解散賛成が4分の3弱、つまりこれまた河村陣営の圧勝でした。これにより、3月13日(高生研東海ブロックゼミの日)に市議選の投票が行われることになりました。ちなみに、解散反対が多かったとしても、4月の一斉地方選挙で、愛知県議選とともに市議選も行われることになっていました。たった1カ月といえ「解散」を名古屋市民は選んだのです。

 河村-大村陣営の主な公約は、前回もお伝えした「議員報酬半減」と「恒久減税」及び「中京都構想」です。長引く不況、就職難、デフレ…、それを何とかしてほしい、そういった人々の願いが2009年衆議院選挙での政権交代につながったわけですが、その後の1年ちょっと、高校授業料無償化など一部に前進はあったものの、基本的にそれまでの自民党政治を踏襲し解決の見通しを提示し得なかった民主党に、人々はNOを突きつけた。そして「議員報酬半減」「減税」という、いわば「分かりやすい公約」に誘われて、何とかしてくれそうだという期待、そして名古屋弁を駆使することで「地元」意識が喚起された人がいるいるかもしれない。そういったことが河村-大村陣営圧勝の背景にあったように思います。これは、「自民党をぶっ潰す」「郵政民営化」という「分かりやすい」スローガン・公約で圧勝した小泉政権と同じパターンと言ってもいいと思います。(いわゆる「劇場型選挙」)

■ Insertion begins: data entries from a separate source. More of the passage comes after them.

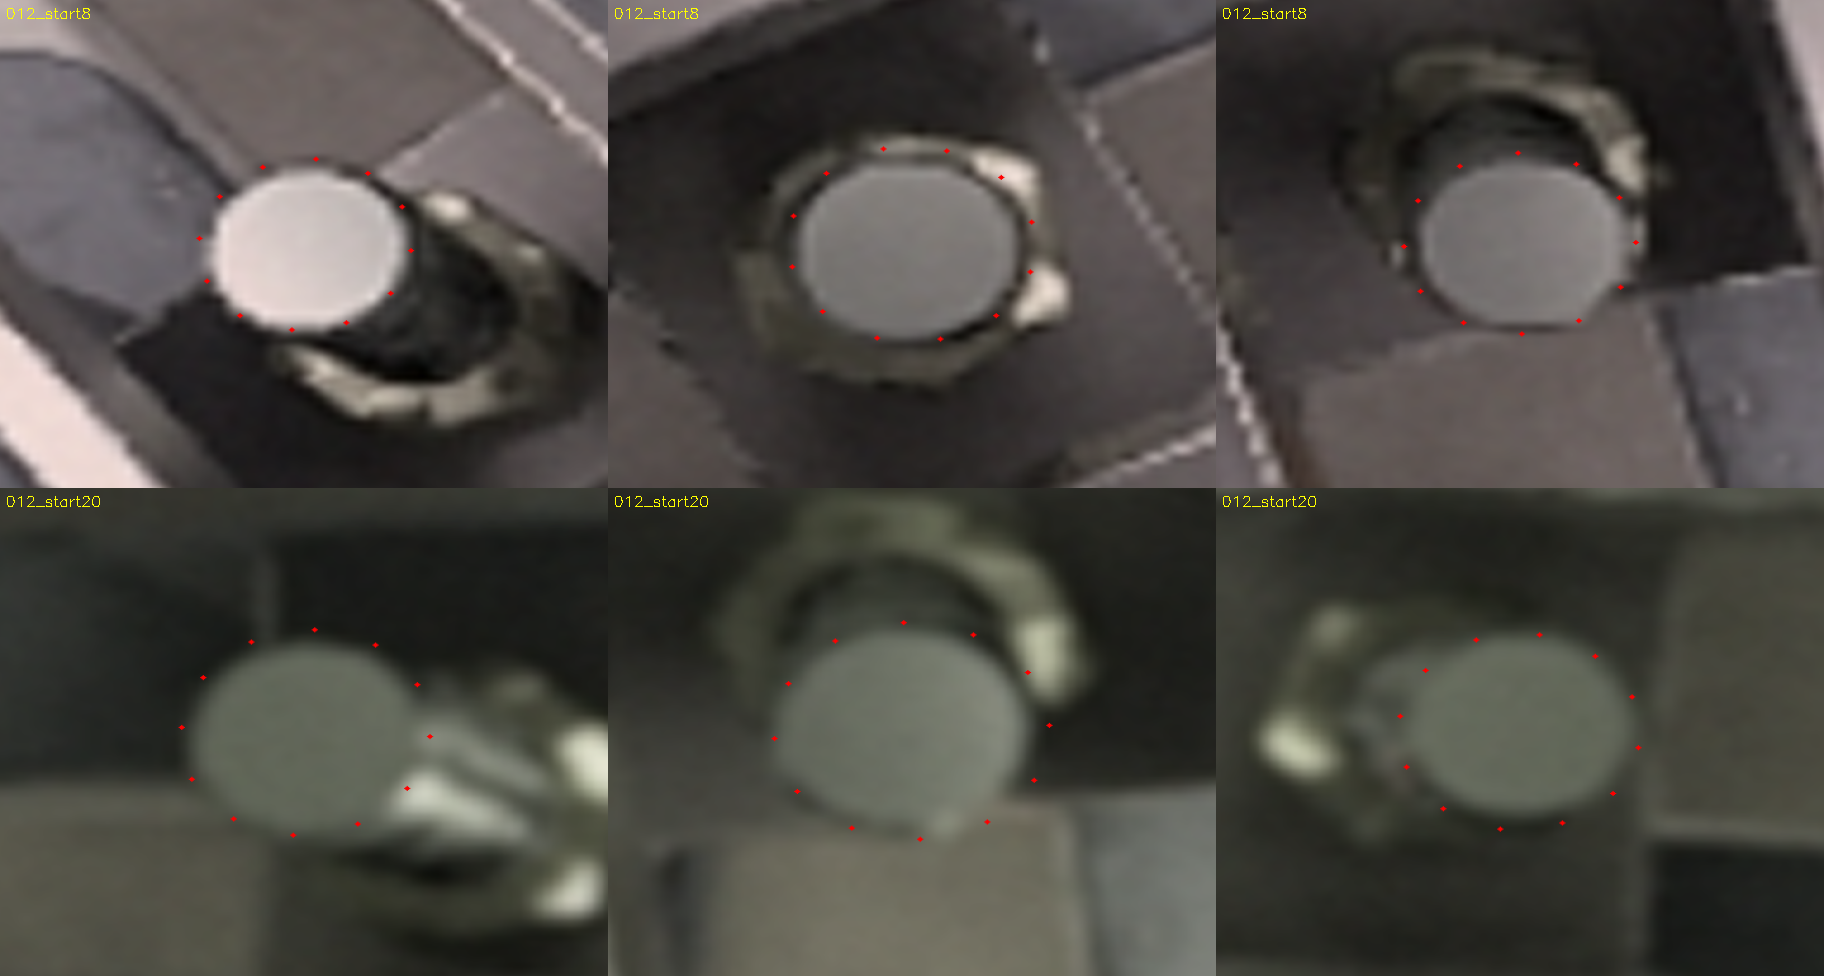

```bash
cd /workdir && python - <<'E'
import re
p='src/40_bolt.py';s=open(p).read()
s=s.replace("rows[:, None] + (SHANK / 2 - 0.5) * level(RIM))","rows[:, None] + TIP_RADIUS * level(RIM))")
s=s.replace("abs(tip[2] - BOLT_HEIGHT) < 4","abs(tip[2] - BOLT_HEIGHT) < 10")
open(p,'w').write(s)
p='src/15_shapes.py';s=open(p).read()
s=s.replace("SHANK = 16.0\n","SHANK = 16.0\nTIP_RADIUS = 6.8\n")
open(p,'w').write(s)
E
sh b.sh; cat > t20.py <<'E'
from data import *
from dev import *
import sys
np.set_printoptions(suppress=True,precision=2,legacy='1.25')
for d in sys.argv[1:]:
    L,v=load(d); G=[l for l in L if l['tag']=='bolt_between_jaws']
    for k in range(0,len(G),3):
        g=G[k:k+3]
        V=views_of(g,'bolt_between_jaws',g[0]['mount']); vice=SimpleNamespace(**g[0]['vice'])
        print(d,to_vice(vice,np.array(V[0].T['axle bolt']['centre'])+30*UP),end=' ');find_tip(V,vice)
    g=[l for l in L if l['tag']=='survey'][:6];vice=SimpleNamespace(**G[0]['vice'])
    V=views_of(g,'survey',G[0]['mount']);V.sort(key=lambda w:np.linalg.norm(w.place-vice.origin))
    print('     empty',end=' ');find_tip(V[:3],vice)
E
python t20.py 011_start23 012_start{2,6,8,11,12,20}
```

とは言うものの、市民の期待に応えられるような市政、県政が実現できれば言うことないわけです。では現実はどうか。

 たとえば減税(公約は10%)。県税で見ると年収と減税額が次のように試算されています。(年収-減税額の順) 300万-1000円、500万-6300円、700万-12100円、1000万-21900円(2月16日付「中日」)

 つまり低所得者にとっては、ほとんどメリットがないのです。

 次に、減税額(愛知県350億、名古屋市161億)をどう捻出するかの問題があります。公務員の削減は間違いなくやってくると思います。福祉の切り下げも考えられます。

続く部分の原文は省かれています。